Ugly Easter

Tuesday, April 15, 2014

I just googled "Easter".  I don't know why I'm surprised, but I find it discouraging that it took 40 images of bunnies, eggs, and candy before an image of the cross appeared.  Really?  Forty chicks and ducks and pastel colored whatchamacallits before stumbling upon an image reminiscent of the true meaning of Easter?

I love Easter.  I've loved it since the spring of my childhood when I can remember picking out white patent leather shoes and a new dress to wear to church for Easter Sunday.  I love the traditions of the holiday, from the creepy guy dressed up in the giant bunny suit (okay, not that as much maybe) to the brightly colored eggs hidden across a fresh green lawn just waiting for children to find.  I love the meal, the family gathering, the baskets, the candy, and all the fresh, spring-timey colors that help announce warmth and light are risen indeed.

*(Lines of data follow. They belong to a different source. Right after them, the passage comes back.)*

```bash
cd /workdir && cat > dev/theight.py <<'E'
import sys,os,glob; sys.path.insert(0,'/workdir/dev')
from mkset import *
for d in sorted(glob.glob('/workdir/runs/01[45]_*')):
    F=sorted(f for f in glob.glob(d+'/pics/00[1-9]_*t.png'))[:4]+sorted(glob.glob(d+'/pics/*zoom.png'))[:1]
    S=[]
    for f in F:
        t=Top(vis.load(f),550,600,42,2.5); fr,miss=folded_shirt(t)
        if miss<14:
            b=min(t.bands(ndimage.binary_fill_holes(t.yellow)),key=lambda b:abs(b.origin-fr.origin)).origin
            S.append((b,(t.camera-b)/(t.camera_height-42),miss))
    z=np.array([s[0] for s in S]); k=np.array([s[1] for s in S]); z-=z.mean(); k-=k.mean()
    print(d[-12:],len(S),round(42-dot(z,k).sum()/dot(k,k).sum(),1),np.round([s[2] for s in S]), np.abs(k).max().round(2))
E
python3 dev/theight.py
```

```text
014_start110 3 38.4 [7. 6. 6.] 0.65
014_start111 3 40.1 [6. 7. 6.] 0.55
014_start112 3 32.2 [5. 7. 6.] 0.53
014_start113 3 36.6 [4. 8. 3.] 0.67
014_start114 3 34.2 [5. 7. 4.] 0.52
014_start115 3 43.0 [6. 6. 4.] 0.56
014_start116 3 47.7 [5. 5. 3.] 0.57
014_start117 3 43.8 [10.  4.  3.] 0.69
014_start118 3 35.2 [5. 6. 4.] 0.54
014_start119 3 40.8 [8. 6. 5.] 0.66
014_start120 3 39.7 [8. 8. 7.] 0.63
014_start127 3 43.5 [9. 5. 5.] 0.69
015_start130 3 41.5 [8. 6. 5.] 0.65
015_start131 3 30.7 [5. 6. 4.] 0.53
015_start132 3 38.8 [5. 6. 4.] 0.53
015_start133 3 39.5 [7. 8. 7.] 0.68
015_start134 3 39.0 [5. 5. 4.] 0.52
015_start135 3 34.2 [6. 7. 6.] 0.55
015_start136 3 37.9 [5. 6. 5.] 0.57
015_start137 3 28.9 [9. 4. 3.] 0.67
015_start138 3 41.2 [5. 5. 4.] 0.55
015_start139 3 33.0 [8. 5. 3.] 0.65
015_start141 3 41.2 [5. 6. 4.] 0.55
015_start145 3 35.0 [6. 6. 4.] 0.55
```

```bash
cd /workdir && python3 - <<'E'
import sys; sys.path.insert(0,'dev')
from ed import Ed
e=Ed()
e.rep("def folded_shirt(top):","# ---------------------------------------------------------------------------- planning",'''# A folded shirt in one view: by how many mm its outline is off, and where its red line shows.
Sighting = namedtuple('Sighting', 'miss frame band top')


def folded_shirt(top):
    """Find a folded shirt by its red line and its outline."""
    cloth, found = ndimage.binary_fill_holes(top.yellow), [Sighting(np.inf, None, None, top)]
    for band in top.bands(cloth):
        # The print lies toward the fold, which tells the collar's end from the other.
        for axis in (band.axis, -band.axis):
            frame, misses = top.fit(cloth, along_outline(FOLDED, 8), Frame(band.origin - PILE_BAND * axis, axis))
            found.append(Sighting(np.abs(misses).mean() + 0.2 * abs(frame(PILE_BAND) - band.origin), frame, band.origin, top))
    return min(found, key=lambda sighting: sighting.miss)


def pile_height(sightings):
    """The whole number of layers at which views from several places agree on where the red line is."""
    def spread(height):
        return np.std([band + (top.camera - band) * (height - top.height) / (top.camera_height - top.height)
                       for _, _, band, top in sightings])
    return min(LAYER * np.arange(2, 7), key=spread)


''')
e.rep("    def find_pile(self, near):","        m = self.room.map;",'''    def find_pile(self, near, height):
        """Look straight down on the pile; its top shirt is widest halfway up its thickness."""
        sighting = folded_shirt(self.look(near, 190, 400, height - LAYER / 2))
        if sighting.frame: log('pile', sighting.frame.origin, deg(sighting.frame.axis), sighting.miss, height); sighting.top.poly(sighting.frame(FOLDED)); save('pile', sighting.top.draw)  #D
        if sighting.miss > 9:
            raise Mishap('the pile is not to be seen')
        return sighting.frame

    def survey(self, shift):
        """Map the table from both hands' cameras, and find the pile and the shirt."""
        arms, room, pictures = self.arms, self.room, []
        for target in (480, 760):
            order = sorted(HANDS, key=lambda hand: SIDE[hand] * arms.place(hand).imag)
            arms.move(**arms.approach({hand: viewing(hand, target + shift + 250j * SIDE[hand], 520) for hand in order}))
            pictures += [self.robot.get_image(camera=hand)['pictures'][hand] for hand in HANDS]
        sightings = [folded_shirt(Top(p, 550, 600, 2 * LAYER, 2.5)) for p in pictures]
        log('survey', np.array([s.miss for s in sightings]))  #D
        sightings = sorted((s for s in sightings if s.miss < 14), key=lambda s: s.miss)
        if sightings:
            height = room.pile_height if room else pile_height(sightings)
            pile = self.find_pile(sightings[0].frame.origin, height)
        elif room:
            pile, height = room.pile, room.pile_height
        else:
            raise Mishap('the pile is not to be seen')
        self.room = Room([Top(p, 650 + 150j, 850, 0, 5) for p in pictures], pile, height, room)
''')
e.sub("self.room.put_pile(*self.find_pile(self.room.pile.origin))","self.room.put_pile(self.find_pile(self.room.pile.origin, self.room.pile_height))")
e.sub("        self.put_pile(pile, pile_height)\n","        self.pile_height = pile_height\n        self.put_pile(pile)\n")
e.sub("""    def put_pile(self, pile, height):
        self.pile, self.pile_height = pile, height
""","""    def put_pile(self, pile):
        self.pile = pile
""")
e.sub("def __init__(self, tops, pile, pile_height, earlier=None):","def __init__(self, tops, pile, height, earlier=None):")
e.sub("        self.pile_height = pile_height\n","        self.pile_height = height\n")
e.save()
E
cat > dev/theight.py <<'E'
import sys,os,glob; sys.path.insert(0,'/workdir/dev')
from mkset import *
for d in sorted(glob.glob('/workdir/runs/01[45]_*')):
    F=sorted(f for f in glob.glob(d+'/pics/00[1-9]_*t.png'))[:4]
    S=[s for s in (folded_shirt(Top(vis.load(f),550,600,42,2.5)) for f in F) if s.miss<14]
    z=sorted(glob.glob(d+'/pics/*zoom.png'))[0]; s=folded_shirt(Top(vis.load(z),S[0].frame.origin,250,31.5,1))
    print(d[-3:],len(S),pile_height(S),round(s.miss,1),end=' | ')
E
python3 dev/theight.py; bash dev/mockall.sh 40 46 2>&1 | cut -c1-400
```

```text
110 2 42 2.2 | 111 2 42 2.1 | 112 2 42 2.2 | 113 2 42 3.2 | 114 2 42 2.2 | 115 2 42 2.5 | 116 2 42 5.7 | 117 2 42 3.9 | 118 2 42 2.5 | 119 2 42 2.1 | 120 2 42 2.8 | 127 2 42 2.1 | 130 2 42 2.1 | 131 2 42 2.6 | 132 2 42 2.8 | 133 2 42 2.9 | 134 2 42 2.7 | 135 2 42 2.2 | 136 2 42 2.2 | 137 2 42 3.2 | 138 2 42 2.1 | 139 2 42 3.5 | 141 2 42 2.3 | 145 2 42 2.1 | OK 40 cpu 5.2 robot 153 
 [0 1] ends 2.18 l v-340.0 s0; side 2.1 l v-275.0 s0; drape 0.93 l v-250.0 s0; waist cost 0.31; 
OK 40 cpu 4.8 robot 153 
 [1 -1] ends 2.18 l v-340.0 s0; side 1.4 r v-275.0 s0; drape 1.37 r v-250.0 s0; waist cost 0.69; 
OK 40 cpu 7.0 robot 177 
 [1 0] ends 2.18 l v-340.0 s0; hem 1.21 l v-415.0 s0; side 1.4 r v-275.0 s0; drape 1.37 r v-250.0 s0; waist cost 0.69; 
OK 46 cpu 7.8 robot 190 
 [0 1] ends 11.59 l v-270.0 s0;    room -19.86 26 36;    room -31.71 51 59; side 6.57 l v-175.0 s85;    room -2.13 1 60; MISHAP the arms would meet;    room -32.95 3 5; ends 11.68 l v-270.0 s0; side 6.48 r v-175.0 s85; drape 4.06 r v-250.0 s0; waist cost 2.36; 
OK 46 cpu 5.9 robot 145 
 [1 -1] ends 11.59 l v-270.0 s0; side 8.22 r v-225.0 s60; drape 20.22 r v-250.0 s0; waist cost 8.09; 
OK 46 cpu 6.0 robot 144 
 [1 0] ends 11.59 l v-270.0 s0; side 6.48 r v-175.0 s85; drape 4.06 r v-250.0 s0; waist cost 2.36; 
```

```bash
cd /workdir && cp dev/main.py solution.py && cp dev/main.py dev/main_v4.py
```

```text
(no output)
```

 But, as a Christian, I can't love all the beauty of Easter without also falling in love with the gore behind it.  Lest I forget that the first Easter began as a horror story; a confusing, unjustifiable nightmare that real, live people witnessed and took part in.  I can not turn my face to the sun without acknowledging the darkness behind us.   Good Friday is just a few days away, and I can't help but imagine what that first holy week felt like for so many.

Easter sermons, reading the Bible, and even watching films that depict the crucifixion allow us to know and imagine much of what happened leading up to Jesus' death.  I have a hard time grasping the reality of what Jesus endured because it is just so unfathomable as a human.  But, when I look at the faces of his friends, when I imagine the heart of his mother, Mary, I shudder at the thought of how utterly human they were in those moments.  While Jesus was 100% human, he was also 100% God; something that I'm very limited in empathizing with.

But, I can much more easily relate to those who witnessed the death of the Messiah, and it is very nearly equally unfathomable.  As many questions as we have today about faith and theology, can you imagine how confusing it must have been for them back then?  Not knowing what was going to happen to Jesus???  I can't imagine it!  The truth is, that first Easter wasn't pristine and celebrated with lilies and new dresses.  That first Easter was ugly and confusing right up until the very last moment.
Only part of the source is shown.